The Cardinals also have to decide how intently they'll push to re-sign Beltran, who is coming off a fine year at age 36 and should attract considerable interest as a free agent. If Beltran decides he'd like to continue his Hall of Fame push with an American League team, the Yankees and several other teams could jump into the mix.
"Right now, I'm just gonna go home and see how everything goes,'' Beltran said. "I'm a free agent. I've got to listen to everybody and make a decision based on the opportunity to play in the postseason.''
As Mozeliak pointed out, this year marked another successful step in the Cardinals' mission to be competitive with talent that was drafted, signed and developed by the organization. The Cardinals had 17 homegrown players on their World Series roster, and a lot of teams are naturally envious of St. Louis' collection of young power arms -- from Wacha and Miller to Rosenthal and Carlos Martinez.
Wainwright, one of the more insightful ballplayers in the game, was 24 years old when he struck out Detroit's Brandon Inge for the final out of the 2006 World Series. Now he's 32, a two-time All-Star who has come back from Tommy John surgery, and he's the one trying to pass along some veteran perspective to his younger teammates.
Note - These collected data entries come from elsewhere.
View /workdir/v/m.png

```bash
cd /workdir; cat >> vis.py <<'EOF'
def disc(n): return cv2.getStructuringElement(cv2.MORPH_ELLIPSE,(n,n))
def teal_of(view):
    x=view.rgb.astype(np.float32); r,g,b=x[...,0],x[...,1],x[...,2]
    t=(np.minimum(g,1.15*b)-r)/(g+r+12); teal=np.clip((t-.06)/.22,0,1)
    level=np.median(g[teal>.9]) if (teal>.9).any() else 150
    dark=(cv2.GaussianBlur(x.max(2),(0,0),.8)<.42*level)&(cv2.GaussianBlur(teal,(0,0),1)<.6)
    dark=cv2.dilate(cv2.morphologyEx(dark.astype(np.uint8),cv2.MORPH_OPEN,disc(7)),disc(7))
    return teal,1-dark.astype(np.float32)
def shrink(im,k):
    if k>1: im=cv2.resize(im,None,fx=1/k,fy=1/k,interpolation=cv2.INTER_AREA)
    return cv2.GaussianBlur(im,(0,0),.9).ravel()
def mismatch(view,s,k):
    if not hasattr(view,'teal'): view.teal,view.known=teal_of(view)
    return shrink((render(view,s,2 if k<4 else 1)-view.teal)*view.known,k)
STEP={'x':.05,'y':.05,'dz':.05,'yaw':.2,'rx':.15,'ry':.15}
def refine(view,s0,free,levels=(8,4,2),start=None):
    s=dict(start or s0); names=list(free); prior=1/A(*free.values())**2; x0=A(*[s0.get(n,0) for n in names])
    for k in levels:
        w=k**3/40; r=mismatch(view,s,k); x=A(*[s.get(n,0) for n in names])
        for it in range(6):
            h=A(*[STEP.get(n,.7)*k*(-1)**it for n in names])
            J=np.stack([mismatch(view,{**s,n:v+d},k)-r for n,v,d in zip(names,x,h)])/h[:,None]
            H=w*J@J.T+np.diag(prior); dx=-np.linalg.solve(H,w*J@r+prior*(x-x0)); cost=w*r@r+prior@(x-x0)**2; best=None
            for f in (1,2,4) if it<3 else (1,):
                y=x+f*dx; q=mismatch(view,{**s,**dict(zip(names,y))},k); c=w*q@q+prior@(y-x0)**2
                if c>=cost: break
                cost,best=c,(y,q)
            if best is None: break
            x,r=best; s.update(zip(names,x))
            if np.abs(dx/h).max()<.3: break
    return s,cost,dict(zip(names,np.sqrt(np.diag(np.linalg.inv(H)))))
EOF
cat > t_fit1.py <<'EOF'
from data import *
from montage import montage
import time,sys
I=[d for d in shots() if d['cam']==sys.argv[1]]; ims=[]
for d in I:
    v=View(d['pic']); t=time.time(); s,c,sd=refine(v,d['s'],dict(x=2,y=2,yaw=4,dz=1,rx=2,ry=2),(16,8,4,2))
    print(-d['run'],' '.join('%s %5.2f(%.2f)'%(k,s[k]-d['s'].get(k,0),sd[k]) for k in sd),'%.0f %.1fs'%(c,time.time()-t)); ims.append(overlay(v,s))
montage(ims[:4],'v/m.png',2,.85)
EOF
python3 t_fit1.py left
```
"I was just talking to Joe Kelly, and I told him, 'There are only two teams in baseball that got to do what we did,'" Wainwright said. "We got to play in a World Series, and some players play their whole career and never get to do that. Carlos Beltran played 16 years and he just got his first opportunity to play in one.
"We have a ton of players in this group who got to share in that and have that good positive experience going forward. These moments are something you can dig deep for and look back on your whole career. I know I've drawn on those moments from my rookie year my whole career, and now these guys will get to do the same thing.''
It has been a hectic few days for the Cardinals. They spent seven hours Tuesday in St. Louis on an airport tarmac in a delayed team charter plane with their wives and families, enduring the wait with good humor, movies and snacks for the kids. Then they arrived in Boston flush with optimism, only to see it evaporate in a barrage of missed opportunities.
As the Cardinals flew back home in time to spend Halloween in St. Louis, the lingering image on their minds was the sight of the Boston players celebrating in the Fenway Park infield. It will help fuel them and keep them hungry through a long winter of what-ifs.